Kostenlose Messgeräte für Bevölkerung in BW

Ein simpler und kostengünstiger Weg, die durchschnittliche Radonbelastung im Haus zu untersuchen, ist mit einem sogenannten Exposimeter. Ein kleines Messgerät, das über einen längeren Zeitraum in den Keller oder Wohnraum gelegt wird. 3.500 solcher Messgeräte werden zurzeit (Stand: 9. April 2025) vom Ministerium für Umwelt, Klima und Energiewirtschaft Baden-Württemberg kostenlos an Haushalte herausgegeben.

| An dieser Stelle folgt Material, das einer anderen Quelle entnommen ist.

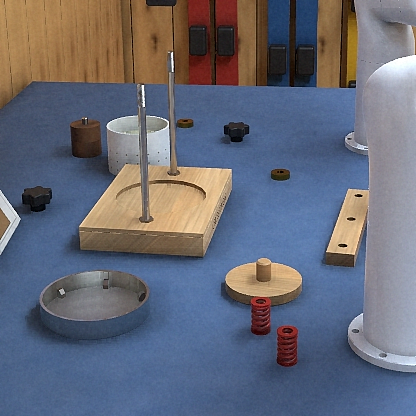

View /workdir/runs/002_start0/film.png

Ein Radonmessgerät für Langzeitmessungen.
Unter anderem mit einem sogenannten "Exposimeter" kann kostengünstig, über einen längeren Zeitraum in Kellerräumen die Radonbelastung gemessen werden.

"Die Zerfälle des Radons werden auf einer Folie als Punkt sichtbar. Am Schluss geht das dann ins Labor und dort werden die Einschläge auf der Folie fast schon händisch ausgezahlt", erklärt Winkler die Funktionsweise eines der Geräte. Darüber hinaus gibt es elektronische Messgeräte, damit können auch Privatpersonen noch detailliertere Messungen machen und beispielweise nachverfolgen, zu welcher Tages- oder Nachtzeit das Radon in den Raum eintritt.

Hohe Radon-Werte und jetzt?

"Es ist sinnvoll, dass man über einen längeren Zeitraum misst und am besten auch in den kalten Jahreszeiten wegen der Thermik. Es kann sein, im Sommer haben sie kein gutes Ergebnis und im Winter ist aber alles super", so Winkler. Sollte sich in den Räumen tatsächlich eine zu hohe Radonbelastung nachweisen lassen, gibt es in vielen Fällen oft schon einfache Wege, das Problem zu beheben: Vom regelmäßigen Lüften, Abdichten von durchlässigen Stellen in der Bausubstanz über Lüftungsanlagen bis hin zu etwas größeren Maßnahmen wie einem Lüftungssystem, das Radon bereits im Erdreich absaugt und umverteilt, bevor es durch Risse oder Fugen in das Gebäude eintreten kann.

Radon zur Therapie?

Die einen fürchten es, die anderen nutzen es zu Therapiezwecken: Angeboten werden unter anderem Radon-Heilbäder, - Luftbäder, -Dunstbäder oder Trinkkuren. Noch vor wenigen Jahren konnten Menschen mit rheumatischen Erkrankungen auch hier in der Region in Menzenschwand (Landkreis Waldshut) einer Radon-Therapie machen. Zwar gebe es bis heute kaum wissenschaftliche Hinweise auf die Wirksamkeit einer solchen Therapie, der Experte sieht darin jedoch auch ein eher geringes Risiko für die Lunge. "Wenn ich das nicht jeden Tag wiederhole, spielt das wahrscheinlich keine größere Rolle, was die Entwicklung von Lungenkrebs angeht."